I just recently went back to my alma mater, Santa Clara University, to speak to their students in a panel conversation called "Business of the Business." The talk is designed to help students understand what their lives could possibly be like after they graduate. There were alums going all the way back to 1981 and in various fields of study: dance, acting, costumes, tech and writing (that's me).
The panel conversation was the least interesting part of my trip, although it was great to talk to students and hear about their experiences as undergrads and compare that to my own a bit. But the real entertaining and enlightening part of my trip was seeing my professors again. These people shaped my life and set me on a course that I'm still on. I would have been a writer without them, but I'm a much better, fully realized artist because of them.
I have the utmost respect and admiration for them, but I've got to say that getting to know them as human beings and not just these icons of my personal educational experience was enlightening. I realize that they're people just like me, who are trying to fulfill themselves creatively and sustain that over a period of 20, 30, 40 even 50 years. It's pretty remarkable.
I had dinner with a bunch of the faculty from the theatre department (where I was actually NOT a theatre major, but a theatre and dance double minor), but I had made it a point to reach out individually to my two dance professors: David and Carolyn. I didn't even make the connection, until Carolyn dropped me off at my hotel on Friday night, that it was important to me to connect with them. I love my theatre professors, but David and Carolyn really nurtured me in the act of creating original work, which you could only do at the time in the dance department. As a course of study that is. You could write a play whenever you wanted, but most of the theatre students were concerned with performing already created texts--dead authors and the like.

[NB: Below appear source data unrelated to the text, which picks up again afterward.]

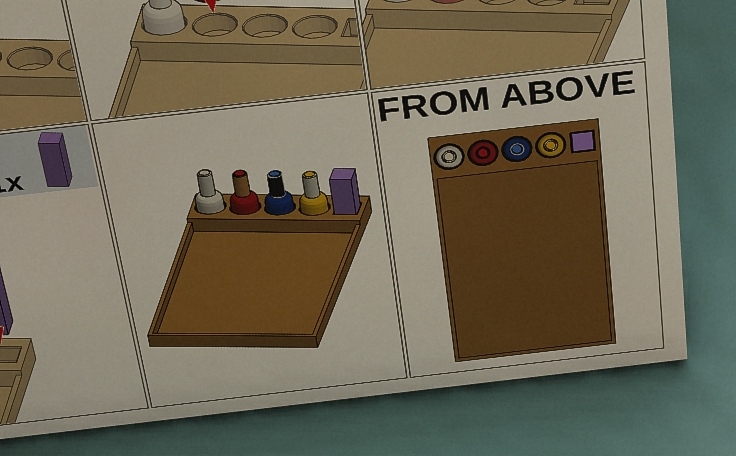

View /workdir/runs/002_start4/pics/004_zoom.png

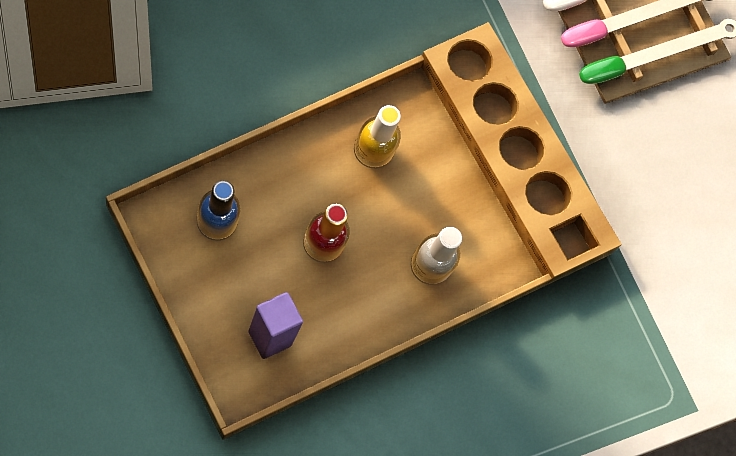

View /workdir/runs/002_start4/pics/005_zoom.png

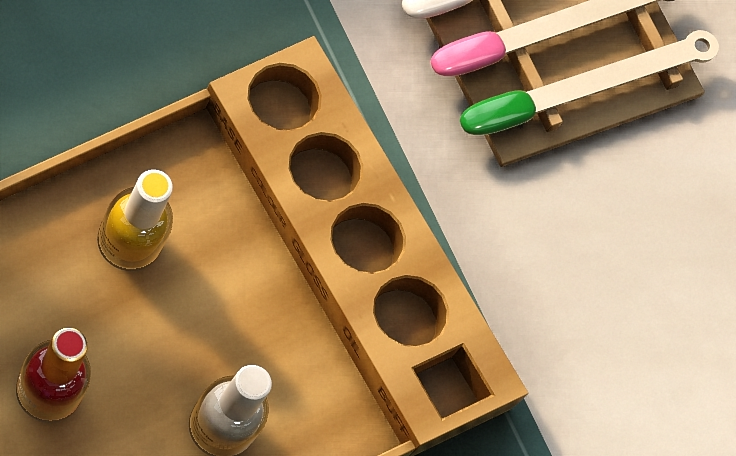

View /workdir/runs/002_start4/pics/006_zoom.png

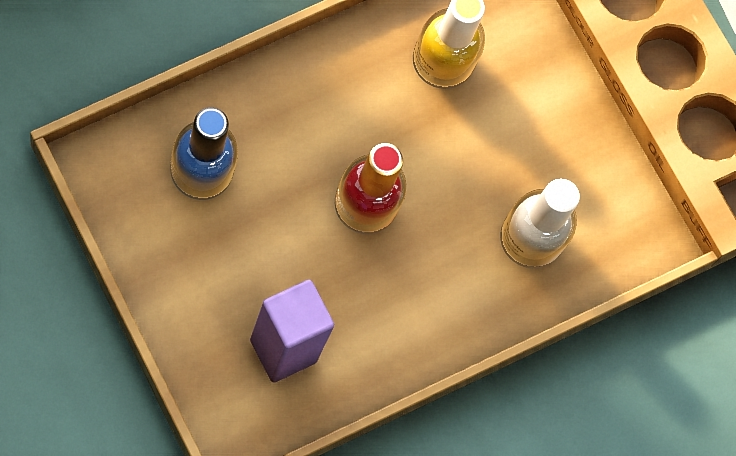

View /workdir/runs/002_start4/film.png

David and I sat down and had a beer together. Very manly for two guys who spent hours and hours in tights and unitards. I heard about his family and the struggle to make more time for them. I listened to him tell me about how his body had changed over time. He went back to school in the time since I graduated. He now has tenure. He's still creating dances and performing his own work as well. Our conversation had an ease and a lightness that it had always had. I always teased David because we had that sort of familarity - taking things seriously, but not so seriously that you can't laugh at yourself and the absurdity of the act of creation. In that absurdity, I believe we also always found the grace in it as well. I was once described by a friend as "irreverently reverent" and I think that applies here. It was so great to see him again and share stories about what we're creating. I didn't feel like his student anymore, but more like a peer. That was a revelation.